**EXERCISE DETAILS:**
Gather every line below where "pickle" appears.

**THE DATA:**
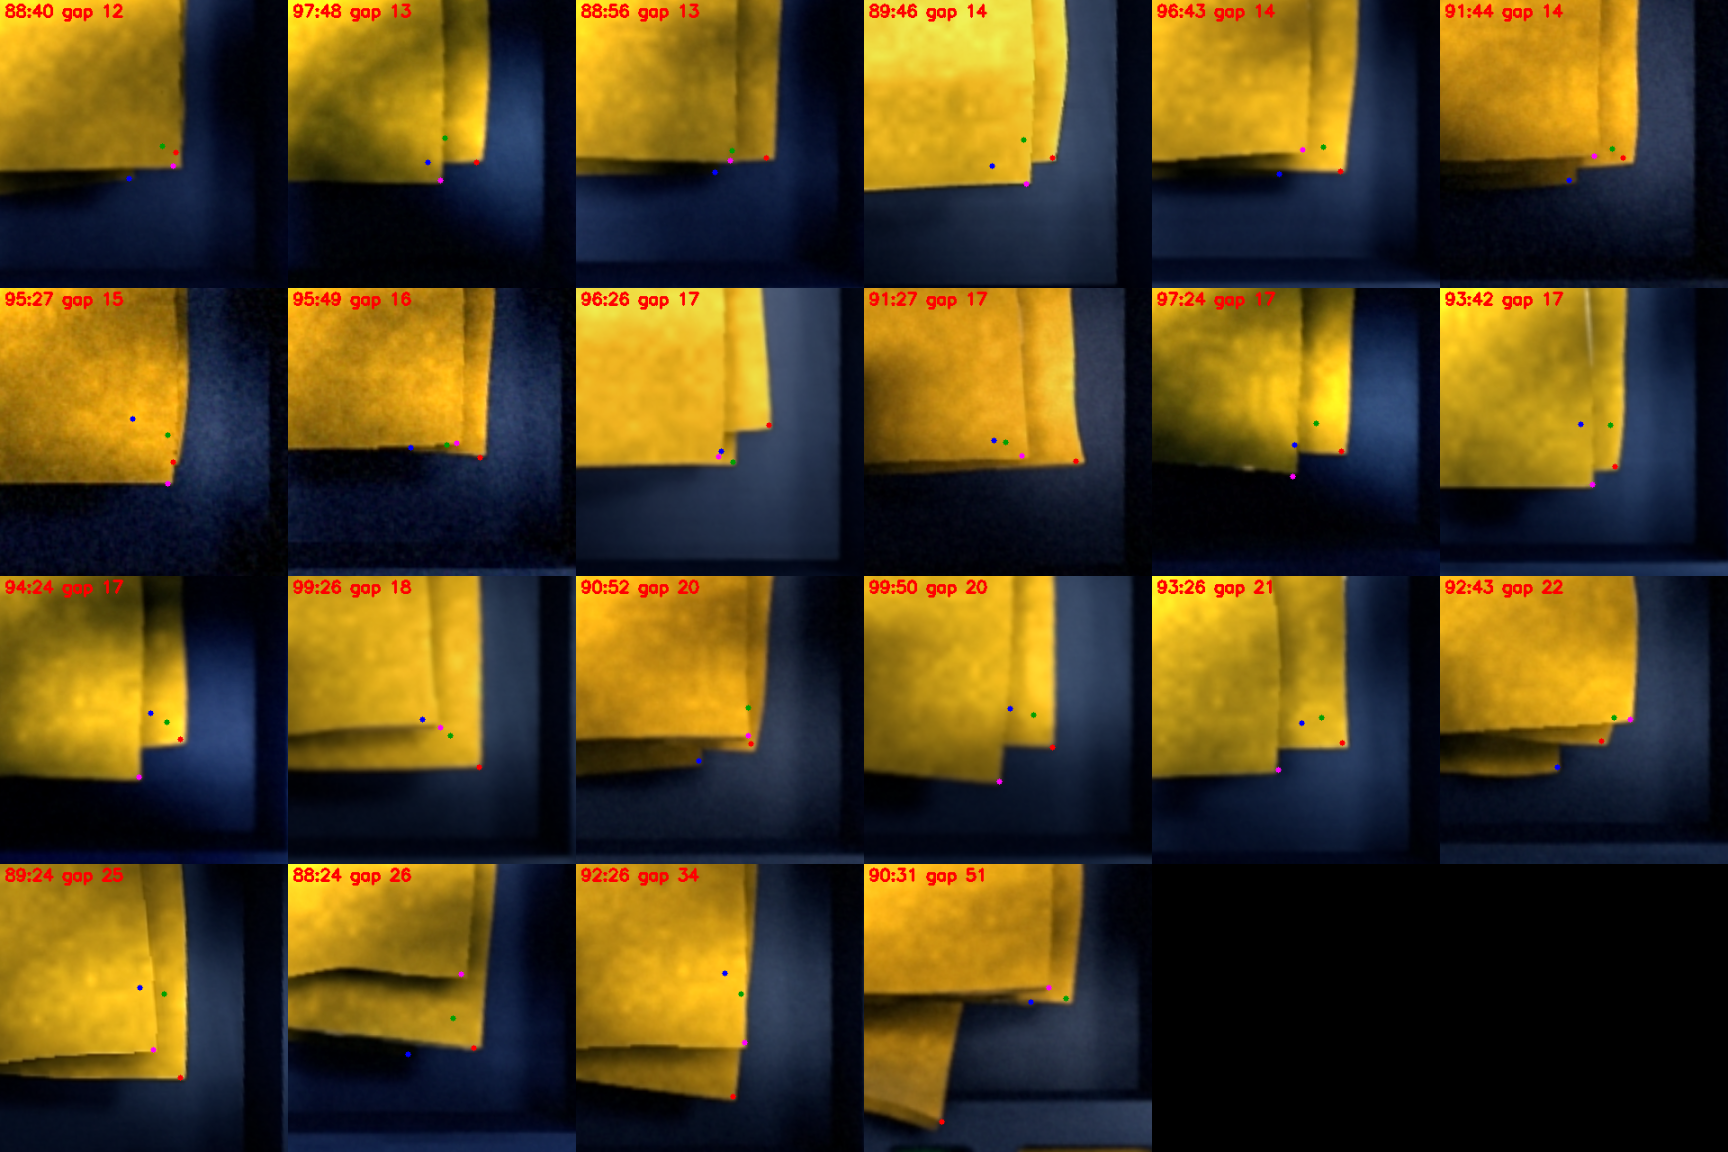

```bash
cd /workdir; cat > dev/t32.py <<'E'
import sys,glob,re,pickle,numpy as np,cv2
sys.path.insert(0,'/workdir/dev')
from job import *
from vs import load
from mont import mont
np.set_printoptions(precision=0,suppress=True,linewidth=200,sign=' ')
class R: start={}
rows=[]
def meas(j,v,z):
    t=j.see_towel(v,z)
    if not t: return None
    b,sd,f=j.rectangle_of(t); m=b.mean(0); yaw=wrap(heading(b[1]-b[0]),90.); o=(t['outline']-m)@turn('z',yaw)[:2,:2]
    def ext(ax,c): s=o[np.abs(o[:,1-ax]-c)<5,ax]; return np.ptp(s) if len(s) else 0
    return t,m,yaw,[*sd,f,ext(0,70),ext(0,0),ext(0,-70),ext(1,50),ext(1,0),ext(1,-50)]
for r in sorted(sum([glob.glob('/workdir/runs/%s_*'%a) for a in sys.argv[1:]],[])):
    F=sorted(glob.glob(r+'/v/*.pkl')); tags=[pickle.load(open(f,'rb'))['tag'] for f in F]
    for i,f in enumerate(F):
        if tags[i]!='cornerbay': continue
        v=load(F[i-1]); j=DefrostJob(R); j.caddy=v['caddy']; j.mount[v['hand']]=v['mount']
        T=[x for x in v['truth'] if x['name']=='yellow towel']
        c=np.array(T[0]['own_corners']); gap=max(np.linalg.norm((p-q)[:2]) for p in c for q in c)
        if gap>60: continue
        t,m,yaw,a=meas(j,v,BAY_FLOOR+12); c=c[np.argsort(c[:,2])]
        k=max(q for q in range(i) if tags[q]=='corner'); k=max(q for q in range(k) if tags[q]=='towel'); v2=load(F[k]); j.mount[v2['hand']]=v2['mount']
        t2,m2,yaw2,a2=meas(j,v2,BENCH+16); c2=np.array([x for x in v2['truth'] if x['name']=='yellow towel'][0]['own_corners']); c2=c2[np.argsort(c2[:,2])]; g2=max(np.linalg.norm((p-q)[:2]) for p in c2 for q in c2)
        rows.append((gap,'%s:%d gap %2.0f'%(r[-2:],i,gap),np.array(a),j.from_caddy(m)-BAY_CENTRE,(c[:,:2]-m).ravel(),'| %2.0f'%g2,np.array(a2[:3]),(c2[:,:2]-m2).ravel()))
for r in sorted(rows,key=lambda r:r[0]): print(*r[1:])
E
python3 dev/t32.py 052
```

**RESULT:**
import sys,glob,re,pickle,numpy as np,cv2
    F=sorted(glob.glob(r+'/v/*.pkl')); tags=[pickle.load(open(f,'rb'))['tag'] for f in F]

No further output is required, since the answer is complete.